Epic’s antitrust case against Apple looks dead in the water
Apple has emerged largely victorious in the latest round of a legal battle with Epic Games, which focuses on antitrust laws and the way the App Store is run. Epic’s suit, sparked by various shenanigans around the hugely popular Fortnite, says that Apple’s marketplace violates federal law by banning third parties from using their own payment platforms on the operating system: That is, it’s a monopoly.
The suit began in 2020 after Epic updated Fortnite on iOS with a payment workaround, which would bypass Apple’s usual 30% cut. In response, Apple promptly banned the app. Essentially this is all about the cut the platform-holder is taking from third party developers, and whether those developers should have the right to implement their own payment systems. The 2021 judgement in the case largely sided with Apple though gave Epic one win in finding that certain restrictions of the App Store were anti-competitive, and since that Apple has been actively working to address those concerns.
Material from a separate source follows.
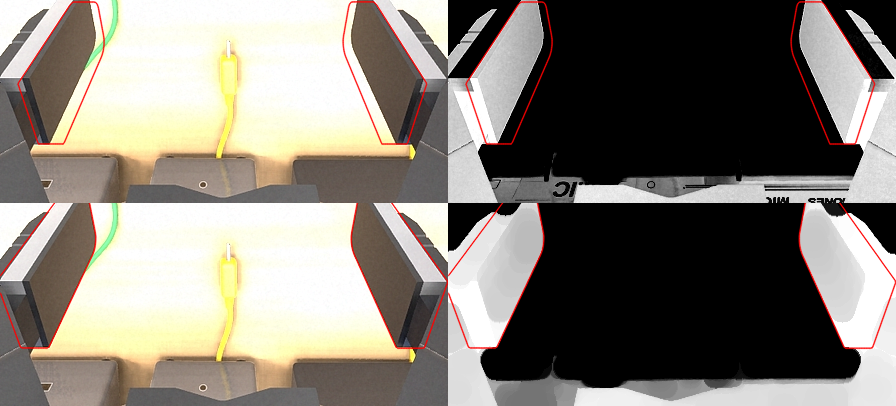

The latest ruling comes from the US Ninth Circuit Court of Appeals (thanks, Bloomberg), and affirms the 2021 decision by a lower court that mostly rejected Epic’s claims. The panel of three judges acknowledge the “lively and important debate about the role played in our economy and democracy by online transaction platforms with market power” but noted its role was not to attempt to resolve that debate but apply “existing precedent to the facts.”
The previous ruling did conclude that Apple’s iOS policies stopped consumers from getting cheaper prices, but rejected Epic’s claims that this constituted a monopoly in violation of federal antitrust law. The appeals court did think the lower court had “erred” in its definition of the appropriate antitrust market, which may yet prove relevant (opens in new tab), but also bought Apple’s argument that it needs to actively police the applications running on its phones.
Apple has been mitigating some of the major antitrust concerns the courts have previously raised. It allows certain apps such as newspapers and streaming services to “steer” consumers to non-iOS payment services, for example, though notably still excludes games such as Fortnite.
Needless to say Apple called this latest ruling a “resounding victory” before adding several lines about how great the App store is, and disagreeing with the one count it lost on (that the App store restrictions have an anti-competitive effect): “We respectfully disagree with the court’s ruling on the one remaining claim under state law and are considering further review.”
Tim Sweeney, Epic co-founder and CEO, was serene about the latest result, though highlighted that the court upheld the element of the ruling allowing developers to send customers outside of the App store for payments.
“Apple prevailed at the 9th Circuit Court,” wrote Sweeney (opens in new tab). “Though the court upheld the ruling that Apple’s restraints have ‘a substantial anticompetitive effect that harms consumers’, they found we didn’t prove our Sherman Act case.
“Fortunately, the court’s positive decision rejecting Apple’s anti-steering provisions frees iOS developers to send consumers to the web to do business with them directly there. We’re working on next steps.”
Then, ya boy Tim climbed a mountain:
Lost another court verdict, climbed another mountain. The world has come a long way since 2020 when this journey began, with much progress achieved by many people in many nations around the world. And onward we go! https://t.co/d1uT5EIzBP pic.twitter.com/qlWhcBUNYSApril 25, 2023
Sweeney and Epic have been on the warpath for several years now against what they see as anti-competitive industry practices. You can’t say that they lack fight: As well as taking on Apple, Epic’s embroiled in an antitrust battle with Google parent company Alphabet.
And while it would be easy to characterise this fight as being about Epic wanting to keep all that lovely Fortnite money to itself, it’s a much larger battle that has profound implications for all developers and platform-holders. In the EU, for example, the new Digital Markets Act is addressing exactly this concern and will force platform-holders like Apple to make their operating systems more open to third party developers (though what this will mean in practice remains to be seen).
Will Epic be back for another round? It certainly has the money but, more to the point, this is a difference of world views between giants of technology. Epic is huge, but it’s not Apple or Alphabet huge, and sees itself as standing up for the future of developers on these ubiquitous platforms: Just how much control app-makers should have, and in what manner, will run and run.